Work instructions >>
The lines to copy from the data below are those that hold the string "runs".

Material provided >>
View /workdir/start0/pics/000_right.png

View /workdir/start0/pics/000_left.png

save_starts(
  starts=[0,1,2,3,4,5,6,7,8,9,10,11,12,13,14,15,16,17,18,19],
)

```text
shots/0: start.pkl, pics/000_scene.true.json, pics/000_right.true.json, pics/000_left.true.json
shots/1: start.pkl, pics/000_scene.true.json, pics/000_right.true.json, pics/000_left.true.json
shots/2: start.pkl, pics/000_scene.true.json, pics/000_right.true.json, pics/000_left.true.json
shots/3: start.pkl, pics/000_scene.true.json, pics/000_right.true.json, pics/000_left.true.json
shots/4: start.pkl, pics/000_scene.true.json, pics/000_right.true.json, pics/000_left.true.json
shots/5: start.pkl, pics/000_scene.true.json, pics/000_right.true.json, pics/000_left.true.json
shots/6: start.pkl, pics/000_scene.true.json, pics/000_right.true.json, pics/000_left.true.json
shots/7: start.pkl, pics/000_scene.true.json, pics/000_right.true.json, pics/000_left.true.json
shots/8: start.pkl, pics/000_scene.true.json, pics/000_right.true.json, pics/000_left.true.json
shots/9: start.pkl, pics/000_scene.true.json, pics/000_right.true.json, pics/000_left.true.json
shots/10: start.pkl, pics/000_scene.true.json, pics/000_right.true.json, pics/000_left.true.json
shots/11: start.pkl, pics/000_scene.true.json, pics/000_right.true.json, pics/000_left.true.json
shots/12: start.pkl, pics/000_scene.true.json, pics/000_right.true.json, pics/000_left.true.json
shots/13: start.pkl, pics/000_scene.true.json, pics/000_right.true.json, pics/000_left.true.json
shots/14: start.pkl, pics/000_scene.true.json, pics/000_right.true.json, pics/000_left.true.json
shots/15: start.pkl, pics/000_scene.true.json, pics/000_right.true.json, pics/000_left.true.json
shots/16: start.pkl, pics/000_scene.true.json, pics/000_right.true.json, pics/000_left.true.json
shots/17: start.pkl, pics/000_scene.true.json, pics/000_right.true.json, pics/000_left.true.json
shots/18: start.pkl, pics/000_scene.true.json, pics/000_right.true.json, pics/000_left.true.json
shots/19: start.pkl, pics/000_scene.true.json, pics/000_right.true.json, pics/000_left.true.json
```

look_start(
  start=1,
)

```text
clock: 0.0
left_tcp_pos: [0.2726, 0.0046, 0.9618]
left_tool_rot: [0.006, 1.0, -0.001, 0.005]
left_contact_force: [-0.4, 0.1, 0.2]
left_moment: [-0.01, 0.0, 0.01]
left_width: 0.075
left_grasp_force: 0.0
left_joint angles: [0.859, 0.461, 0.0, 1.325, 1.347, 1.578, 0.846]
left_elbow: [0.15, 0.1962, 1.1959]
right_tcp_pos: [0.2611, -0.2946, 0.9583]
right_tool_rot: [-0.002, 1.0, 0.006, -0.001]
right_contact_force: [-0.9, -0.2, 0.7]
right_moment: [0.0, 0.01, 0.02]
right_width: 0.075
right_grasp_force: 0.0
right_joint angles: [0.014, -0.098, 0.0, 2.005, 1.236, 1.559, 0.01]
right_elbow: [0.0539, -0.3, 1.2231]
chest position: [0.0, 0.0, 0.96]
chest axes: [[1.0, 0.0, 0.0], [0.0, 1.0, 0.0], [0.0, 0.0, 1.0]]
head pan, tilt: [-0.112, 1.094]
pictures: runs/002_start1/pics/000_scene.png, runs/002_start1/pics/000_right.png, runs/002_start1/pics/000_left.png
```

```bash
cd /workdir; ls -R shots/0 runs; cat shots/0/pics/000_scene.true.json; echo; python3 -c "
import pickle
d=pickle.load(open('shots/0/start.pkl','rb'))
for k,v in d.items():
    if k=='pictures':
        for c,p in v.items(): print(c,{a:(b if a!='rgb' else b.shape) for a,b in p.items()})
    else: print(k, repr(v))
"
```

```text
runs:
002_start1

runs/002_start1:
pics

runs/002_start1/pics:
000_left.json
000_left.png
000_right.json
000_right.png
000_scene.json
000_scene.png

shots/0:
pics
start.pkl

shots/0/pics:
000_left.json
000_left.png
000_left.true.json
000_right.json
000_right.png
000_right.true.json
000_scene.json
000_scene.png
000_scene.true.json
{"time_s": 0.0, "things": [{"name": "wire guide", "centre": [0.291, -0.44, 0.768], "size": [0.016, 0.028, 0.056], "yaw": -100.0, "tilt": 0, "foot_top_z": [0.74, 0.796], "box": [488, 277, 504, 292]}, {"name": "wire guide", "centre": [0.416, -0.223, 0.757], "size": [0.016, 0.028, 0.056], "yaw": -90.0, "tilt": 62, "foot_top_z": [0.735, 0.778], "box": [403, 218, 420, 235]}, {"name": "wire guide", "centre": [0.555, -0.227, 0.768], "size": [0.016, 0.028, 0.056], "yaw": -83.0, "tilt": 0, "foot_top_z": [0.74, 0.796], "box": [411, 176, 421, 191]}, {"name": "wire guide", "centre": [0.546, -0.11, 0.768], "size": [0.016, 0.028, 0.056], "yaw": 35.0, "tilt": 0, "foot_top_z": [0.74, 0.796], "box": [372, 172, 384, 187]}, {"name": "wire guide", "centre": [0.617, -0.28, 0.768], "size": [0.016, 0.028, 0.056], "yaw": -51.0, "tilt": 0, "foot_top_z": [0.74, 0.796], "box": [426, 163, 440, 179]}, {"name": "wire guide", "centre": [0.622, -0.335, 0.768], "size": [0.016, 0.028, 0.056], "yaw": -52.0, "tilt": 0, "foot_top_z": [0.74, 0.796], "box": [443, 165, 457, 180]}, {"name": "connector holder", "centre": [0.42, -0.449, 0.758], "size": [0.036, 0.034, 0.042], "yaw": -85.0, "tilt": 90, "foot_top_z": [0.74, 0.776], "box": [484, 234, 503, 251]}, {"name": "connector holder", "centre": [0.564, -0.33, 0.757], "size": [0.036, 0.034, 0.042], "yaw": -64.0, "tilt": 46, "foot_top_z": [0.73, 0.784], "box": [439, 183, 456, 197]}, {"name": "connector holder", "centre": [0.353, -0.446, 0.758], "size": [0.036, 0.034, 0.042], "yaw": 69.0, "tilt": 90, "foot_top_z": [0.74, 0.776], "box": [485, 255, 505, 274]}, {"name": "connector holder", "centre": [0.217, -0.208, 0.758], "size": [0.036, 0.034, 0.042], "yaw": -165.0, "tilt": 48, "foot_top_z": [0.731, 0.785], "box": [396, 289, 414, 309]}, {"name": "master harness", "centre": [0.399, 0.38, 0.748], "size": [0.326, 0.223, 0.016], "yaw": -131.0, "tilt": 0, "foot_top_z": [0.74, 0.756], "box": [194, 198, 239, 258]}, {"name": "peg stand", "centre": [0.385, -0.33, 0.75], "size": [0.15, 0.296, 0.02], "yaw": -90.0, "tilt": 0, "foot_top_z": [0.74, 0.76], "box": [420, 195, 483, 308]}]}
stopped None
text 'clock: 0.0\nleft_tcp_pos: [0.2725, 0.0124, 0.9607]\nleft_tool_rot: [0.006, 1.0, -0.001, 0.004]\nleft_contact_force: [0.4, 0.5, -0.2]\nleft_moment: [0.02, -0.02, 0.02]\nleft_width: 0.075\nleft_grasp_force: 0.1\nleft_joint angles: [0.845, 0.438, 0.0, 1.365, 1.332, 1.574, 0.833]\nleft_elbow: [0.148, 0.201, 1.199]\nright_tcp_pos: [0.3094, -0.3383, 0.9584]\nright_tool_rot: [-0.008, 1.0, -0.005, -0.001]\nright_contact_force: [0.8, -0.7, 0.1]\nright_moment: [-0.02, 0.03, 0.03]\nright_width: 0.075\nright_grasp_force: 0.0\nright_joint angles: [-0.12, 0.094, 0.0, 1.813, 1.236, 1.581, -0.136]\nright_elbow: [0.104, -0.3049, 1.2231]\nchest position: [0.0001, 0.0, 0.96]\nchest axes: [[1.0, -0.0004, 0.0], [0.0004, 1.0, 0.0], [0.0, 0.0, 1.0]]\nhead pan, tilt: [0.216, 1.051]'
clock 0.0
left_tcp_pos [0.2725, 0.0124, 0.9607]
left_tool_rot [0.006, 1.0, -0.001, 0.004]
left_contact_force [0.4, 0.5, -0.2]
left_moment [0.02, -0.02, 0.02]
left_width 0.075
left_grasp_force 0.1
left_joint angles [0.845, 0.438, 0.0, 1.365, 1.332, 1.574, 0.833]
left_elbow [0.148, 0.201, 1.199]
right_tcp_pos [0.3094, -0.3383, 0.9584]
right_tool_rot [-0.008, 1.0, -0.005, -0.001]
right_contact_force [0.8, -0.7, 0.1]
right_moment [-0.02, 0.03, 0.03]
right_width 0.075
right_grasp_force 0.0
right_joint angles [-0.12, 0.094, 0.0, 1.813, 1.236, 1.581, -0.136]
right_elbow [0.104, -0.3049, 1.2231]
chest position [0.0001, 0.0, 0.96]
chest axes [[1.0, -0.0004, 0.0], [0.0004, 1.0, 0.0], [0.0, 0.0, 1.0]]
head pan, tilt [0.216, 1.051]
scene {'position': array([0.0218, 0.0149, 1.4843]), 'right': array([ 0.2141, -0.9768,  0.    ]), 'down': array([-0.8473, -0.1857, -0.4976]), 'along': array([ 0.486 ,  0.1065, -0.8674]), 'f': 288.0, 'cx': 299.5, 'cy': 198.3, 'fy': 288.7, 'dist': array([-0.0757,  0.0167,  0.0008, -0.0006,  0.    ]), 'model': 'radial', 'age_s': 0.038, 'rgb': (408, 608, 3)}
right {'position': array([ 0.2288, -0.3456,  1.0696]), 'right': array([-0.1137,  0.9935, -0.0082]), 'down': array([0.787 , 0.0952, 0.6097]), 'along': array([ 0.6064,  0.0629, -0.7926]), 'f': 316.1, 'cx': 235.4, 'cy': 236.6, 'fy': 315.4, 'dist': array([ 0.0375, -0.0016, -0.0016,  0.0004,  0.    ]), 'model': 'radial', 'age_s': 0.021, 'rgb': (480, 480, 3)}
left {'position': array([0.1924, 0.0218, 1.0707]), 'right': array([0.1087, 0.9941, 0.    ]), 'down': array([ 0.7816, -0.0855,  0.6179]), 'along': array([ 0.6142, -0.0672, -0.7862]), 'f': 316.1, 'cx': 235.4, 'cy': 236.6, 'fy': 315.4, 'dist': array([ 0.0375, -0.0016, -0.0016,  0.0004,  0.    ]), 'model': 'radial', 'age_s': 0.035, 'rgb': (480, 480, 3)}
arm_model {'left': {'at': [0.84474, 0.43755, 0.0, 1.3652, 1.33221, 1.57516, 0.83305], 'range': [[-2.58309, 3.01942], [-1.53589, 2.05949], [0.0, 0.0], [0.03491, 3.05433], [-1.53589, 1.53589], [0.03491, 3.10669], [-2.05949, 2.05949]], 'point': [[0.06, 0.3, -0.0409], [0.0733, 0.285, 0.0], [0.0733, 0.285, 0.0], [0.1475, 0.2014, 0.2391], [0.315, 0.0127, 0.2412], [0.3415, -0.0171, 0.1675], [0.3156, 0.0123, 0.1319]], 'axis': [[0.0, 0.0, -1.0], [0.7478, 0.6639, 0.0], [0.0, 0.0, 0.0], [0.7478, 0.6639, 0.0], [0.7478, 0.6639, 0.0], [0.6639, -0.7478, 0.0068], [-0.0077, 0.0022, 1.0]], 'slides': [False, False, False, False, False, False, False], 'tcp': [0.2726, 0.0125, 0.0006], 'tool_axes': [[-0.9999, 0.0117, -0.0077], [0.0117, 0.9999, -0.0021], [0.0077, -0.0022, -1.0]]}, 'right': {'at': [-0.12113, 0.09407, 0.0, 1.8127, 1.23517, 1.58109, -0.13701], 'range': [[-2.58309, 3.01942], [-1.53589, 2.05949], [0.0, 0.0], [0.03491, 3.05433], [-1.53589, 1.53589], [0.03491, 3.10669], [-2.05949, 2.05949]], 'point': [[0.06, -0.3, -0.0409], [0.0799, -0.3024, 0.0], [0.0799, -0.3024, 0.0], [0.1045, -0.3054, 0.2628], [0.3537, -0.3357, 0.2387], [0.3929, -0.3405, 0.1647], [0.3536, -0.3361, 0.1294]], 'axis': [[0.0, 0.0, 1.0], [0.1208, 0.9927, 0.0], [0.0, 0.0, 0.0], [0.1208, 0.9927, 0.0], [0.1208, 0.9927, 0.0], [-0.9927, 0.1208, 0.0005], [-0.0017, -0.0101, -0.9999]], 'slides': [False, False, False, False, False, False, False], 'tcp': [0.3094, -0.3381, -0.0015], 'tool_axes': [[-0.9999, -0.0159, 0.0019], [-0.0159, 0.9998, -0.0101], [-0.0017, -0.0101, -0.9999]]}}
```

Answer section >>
pictures: runs/002_start1/pics/000_scene.png, runs/002_start1/pics/000_right.png, runs/002_start1/pics/000_left.png
cd /workdir; ls -R shots/0 runs; cat shots/0/pics/000_scene.true.json; echo; python3 -c "
runs:
runs/002_start1:
runs/002_start1/pics:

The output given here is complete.